FW: RE: Re: Race timing

Bob Apter <bapter@...>



From: Bob Apter [mailto:bapter@...]
Sent: Saturday, October 22, 2005 3:36 PM
To: 'SoundRowers@...'
Cc: lew plummer; larry bussinger; 'Michael Lampi'
Subject: RE: [SoundRowers] Re: Race timing


The San Juan Challenge has used a computer program for a number of years, that includes tapping in the time on the laptop at the finish line.  It’s a program that was custom designed for us by George Mauler, a friend of Lew Plummer’s.  It is also intended to sort by overall place, as well as place within a class.  In addition, it adds the times together for the 2 days of the San Juan Challenge to produce results for the two-day race, or for either day alone.


When it works well, it has been wonderful. One can make changes in a racer’s class easily and reprint new results.

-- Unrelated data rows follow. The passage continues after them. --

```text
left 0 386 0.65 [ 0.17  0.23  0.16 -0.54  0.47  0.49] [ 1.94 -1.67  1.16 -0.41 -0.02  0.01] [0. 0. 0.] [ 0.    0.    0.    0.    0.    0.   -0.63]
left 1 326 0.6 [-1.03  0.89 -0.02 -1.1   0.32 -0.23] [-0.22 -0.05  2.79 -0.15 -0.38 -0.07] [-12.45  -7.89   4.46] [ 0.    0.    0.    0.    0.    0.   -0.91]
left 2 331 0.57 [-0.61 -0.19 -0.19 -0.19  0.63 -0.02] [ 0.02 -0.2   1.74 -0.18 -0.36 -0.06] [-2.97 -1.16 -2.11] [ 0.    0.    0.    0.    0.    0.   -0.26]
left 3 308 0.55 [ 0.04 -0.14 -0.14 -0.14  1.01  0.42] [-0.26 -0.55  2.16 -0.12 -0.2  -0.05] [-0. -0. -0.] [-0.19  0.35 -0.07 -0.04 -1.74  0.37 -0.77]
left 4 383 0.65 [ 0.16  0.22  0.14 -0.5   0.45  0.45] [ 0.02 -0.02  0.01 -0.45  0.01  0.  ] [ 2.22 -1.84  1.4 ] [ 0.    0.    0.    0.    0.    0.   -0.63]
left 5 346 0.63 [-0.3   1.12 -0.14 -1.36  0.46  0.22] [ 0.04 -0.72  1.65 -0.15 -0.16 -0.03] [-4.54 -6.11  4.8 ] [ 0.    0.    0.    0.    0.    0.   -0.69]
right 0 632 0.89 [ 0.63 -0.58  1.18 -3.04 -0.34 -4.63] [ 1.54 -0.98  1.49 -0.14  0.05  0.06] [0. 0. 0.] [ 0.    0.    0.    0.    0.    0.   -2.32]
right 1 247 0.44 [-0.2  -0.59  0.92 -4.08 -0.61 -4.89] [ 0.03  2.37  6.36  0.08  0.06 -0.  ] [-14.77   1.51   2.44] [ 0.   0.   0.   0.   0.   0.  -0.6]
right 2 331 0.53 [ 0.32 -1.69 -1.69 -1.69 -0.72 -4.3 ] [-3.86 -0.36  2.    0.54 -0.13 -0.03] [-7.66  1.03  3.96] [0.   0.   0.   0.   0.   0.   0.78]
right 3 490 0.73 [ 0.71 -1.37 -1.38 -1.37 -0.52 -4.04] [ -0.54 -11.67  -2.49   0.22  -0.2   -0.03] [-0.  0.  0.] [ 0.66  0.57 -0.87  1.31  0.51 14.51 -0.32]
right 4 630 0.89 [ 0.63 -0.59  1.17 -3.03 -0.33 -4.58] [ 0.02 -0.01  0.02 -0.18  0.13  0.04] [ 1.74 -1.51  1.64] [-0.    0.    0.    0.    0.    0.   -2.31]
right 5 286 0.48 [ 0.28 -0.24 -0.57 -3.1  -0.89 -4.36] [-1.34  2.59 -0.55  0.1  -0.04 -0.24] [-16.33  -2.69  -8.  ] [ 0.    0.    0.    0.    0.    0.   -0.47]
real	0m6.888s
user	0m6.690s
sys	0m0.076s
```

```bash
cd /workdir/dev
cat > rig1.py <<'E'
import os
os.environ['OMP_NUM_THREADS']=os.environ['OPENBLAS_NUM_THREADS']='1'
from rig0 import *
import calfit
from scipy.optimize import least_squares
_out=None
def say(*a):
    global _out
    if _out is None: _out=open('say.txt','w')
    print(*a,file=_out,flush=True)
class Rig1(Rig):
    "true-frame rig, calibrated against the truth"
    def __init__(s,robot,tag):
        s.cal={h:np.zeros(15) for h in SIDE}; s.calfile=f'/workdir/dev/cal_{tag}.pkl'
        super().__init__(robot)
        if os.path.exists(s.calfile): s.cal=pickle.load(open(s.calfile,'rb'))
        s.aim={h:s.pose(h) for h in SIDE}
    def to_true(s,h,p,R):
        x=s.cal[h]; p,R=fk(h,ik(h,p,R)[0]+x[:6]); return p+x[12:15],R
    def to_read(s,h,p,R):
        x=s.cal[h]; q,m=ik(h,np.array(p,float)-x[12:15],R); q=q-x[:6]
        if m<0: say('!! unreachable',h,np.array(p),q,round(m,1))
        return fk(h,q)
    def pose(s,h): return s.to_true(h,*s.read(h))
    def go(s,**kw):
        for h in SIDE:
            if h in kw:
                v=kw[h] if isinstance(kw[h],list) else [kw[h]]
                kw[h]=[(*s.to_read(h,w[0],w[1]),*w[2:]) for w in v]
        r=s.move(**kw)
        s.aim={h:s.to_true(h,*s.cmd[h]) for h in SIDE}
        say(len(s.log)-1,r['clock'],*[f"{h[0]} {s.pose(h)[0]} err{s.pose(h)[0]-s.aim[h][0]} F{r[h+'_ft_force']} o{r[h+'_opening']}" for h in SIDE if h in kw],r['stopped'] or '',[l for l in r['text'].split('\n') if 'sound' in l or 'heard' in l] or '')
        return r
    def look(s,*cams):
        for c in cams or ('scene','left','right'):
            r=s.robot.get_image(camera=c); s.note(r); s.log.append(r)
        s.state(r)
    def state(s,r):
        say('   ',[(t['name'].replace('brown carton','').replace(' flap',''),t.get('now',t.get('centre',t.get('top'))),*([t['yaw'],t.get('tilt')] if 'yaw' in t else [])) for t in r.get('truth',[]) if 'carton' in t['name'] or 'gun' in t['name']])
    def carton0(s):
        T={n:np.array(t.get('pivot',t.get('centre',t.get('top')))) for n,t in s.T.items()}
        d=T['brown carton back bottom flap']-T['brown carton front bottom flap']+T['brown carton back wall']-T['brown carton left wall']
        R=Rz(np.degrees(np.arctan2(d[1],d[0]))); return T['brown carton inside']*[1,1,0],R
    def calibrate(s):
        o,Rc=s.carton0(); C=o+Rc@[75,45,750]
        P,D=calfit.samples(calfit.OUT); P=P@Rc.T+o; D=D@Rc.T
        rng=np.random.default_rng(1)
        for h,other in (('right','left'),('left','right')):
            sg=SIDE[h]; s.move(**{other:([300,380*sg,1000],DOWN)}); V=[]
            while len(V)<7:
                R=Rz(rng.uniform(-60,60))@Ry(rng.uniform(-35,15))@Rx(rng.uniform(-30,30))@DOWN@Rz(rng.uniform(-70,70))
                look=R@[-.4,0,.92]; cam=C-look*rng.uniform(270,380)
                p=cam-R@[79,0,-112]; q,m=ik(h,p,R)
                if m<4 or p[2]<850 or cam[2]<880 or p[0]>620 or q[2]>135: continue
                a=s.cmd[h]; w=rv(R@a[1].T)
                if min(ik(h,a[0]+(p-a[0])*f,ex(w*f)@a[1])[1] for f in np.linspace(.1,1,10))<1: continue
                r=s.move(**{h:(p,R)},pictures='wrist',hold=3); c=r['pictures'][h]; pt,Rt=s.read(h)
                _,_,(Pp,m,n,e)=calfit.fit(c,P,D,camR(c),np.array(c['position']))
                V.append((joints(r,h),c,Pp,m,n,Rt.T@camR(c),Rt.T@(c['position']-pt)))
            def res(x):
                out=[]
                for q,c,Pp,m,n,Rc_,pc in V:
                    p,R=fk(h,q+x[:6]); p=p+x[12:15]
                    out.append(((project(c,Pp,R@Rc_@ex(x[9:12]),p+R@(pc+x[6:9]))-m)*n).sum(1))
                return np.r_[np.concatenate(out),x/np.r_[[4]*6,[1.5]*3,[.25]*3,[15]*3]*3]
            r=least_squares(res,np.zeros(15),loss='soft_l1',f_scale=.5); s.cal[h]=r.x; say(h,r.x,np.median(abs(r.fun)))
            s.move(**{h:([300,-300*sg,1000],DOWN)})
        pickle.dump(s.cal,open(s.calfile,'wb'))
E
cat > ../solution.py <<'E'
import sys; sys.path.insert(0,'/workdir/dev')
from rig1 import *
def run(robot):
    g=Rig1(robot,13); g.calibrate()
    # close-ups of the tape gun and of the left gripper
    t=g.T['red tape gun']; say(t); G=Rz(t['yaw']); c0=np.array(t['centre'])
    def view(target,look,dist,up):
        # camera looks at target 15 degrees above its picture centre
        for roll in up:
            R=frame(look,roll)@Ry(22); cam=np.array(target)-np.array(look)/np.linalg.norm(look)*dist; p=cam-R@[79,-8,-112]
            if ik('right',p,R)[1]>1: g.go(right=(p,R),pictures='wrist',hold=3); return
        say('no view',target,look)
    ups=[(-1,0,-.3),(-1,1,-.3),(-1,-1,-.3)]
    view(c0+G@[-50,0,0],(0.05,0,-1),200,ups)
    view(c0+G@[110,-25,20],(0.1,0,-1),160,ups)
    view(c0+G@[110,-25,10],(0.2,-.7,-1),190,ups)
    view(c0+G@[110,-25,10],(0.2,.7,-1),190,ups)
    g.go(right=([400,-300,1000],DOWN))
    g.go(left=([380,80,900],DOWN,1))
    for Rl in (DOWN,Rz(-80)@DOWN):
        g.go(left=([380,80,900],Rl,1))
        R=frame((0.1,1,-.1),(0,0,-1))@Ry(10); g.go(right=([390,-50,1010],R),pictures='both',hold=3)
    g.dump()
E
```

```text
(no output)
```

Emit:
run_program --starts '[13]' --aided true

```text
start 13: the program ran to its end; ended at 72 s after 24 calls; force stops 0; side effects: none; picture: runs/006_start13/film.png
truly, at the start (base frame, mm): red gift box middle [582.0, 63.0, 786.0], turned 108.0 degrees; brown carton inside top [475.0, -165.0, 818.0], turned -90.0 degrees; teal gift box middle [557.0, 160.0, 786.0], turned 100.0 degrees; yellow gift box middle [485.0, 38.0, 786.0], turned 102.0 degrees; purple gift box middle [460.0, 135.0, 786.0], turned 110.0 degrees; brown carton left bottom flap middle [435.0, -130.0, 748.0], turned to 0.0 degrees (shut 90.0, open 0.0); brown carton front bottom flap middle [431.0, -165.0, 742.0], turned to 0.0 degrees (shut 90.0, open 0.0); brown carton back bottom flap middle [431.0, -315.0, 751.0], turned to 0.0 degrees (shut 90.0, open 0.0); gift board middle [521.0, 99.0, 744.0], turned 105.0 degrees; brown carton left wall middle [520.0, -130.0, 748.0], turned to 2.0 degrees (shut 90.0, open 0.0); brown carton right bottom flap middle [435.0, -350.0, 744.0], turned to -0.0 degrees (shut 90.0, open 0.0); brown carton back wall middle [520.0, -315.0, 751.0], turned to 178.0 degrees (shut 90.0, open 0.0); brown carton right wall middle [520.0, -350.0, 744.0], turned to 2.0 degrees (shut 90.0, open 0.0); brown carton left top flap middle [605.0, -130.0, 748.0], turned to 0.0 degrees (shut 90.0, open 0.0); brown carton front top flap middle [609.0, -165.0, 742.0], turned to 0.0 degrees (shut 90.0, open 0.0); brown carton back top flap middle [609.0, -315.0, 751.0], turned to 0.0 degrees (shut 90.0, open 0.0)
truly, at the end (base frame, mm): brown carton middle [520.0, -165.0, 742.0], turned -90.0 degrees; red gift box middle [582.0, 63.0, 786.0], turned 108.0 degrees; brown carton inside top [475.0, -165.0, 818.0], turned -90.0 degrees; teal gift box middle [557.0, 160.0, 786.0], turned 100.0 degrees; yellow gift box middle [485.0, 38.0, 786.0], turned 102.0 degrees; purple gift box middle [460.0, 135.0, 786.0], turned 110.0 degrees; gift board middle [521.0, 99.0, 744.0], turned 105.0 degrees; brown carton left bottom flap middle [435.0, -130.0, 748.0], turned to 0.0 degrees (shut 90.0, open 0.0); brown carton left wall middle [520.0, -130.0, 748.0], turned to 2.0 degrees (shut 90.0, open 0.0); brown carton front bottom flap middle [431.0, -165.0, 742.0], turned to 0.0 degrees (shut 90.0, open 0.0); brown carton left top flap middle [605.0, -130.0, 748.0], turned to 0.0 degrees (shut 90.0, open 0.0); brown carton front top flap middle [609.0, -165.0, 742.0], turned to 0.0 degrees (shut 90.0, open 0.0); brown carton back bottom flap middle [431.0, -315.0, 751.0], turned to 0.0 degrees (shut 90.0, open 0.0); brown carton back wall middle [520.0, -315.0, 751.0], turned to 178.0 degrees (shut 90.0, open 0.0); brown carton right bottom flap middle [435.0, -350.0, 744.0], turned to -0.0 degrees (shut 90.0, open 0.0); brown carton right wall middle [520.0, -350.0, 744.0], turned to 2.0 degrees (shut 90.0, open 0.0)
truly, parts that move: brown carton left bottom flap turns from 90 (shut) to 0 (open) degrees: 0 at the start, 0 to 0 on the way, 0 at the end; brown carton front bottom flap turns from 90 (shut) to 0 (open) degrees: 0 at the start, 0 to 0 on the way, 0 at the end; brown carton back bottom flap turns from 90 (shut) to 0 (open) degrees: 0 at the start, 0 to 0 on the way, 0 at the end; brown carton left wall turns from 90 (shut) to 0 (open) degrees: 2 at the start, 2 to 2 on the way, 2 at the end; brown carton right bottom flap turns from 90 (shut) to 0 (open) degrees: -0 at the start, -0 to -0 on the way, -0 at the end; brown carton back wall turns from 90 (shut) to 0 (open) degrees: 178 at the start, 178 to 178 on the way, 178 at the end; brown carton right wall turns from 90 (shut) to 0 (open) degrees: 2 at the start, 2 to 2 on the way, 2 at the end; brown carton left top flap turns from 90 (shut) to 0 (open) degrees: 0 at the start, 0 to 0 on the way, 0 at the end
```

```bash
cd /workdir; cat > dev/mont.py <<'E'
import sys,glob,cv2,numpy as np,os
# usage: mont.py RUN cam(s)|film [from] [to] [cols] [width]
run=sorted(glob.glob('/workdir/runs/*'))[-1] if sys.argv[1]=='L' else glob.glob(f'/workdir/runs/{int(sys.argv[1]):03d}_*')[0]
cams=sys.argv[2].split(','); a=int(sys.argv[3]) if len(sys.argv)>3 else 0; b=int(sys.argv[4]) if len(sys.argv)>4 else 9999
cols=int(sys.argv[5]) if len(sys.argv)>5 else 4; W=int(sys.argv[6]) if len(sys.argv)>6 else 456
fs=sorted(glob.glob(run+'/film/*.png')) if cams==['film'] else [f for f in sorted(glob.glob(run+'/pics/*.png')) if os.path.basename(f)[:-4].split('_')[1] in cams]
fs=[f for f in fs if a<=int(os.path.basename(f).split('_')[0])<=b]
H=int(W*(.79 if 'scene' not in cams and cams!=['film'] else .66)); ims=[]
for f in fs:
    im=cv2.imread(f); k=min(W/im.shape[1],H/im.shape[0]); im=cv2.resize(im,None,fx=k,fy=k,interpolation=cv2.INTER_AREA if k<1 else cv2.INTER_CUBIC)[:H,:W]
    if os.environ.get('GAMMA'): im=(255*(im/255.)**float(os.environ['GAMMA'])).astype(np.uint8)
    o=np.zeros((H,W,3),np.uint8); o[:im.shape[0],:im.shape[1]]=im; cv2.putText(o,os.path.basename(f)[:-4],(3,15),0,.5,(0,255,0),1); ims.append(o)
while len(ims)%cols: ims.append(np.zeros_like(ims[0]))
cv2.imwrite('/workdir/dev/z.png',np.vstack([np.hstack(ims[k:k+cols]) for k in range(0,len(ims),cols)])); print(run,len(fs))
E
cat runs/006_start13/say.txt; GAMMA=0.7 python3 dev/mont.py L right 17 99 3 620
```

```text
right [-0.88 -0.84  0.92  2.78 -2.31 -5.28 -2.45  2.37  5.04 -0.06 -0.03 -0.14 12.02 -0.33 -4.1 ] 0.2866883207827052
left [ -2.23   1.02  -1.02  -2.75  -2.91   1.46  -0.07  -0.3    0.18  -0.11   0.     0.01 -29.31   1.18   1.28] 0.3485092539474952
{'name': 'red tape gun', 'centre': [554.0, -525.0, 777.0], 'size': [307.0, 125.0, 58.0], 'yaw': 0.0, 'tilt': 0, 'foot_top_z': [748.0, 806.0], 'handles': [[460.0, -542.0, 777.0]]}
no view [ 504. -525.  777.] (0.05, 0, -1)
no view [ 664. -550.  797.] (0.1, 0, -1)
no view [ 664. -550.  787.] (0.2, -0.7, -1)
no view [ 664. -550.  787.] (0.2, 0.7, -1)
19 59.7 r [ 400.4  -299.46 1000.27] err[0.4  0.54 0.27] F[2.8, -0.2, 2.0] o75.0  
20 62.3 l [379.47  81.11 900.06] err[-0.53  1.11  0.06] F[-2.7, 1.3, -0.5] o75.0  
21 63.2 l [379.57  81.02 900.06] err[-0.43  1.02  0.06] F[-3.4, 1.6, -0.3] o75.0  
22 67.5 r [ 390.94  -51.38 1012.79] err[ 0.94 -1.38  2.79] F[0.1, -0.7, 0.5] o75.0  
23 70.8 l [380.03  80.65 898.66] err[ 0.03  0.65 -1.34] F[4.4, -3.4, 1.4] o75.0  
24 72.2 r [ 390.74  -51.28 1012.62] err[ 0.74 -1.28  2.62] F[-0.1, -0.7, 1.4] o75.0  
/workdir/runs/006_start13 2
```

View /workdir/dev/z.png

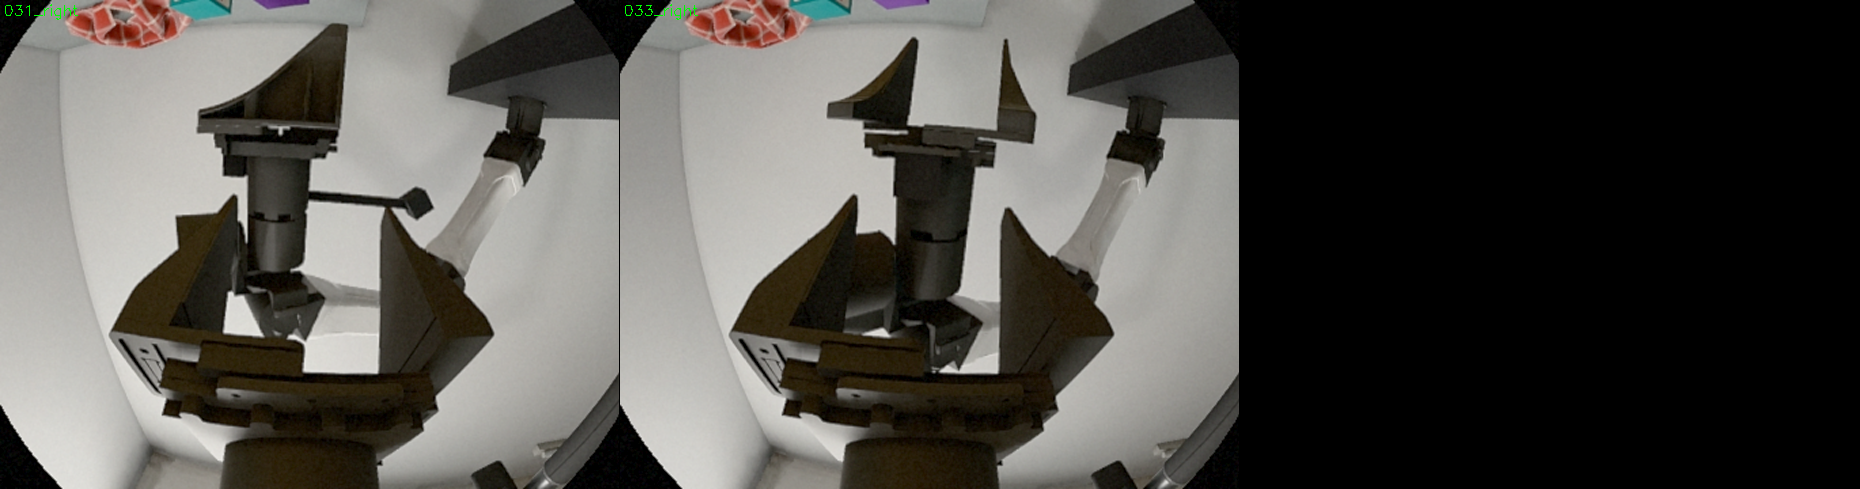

The downsides have been:  it hasn’t been foolproof, it has required quite a bit of tweaking over the years, it has required George to attend and help out on race day, and there have been issues of vulnerability to weather.  There can still be errors from data entry, such as putting someone in the wrong gender, wrong boat class, etc.


Computerized timing has held promise to simplify the 2-day calculations, but the problems noted above are still there.


These difficulties have been a factor in my favoring the SJC going to a one-day format, at least for now, and going back to the relative simplicity of non-computerized timing.


The Ski to Sea race, because of its size and complexity, uses computerized timing and results generation.  Larry Bussinger may want to comment on their experience.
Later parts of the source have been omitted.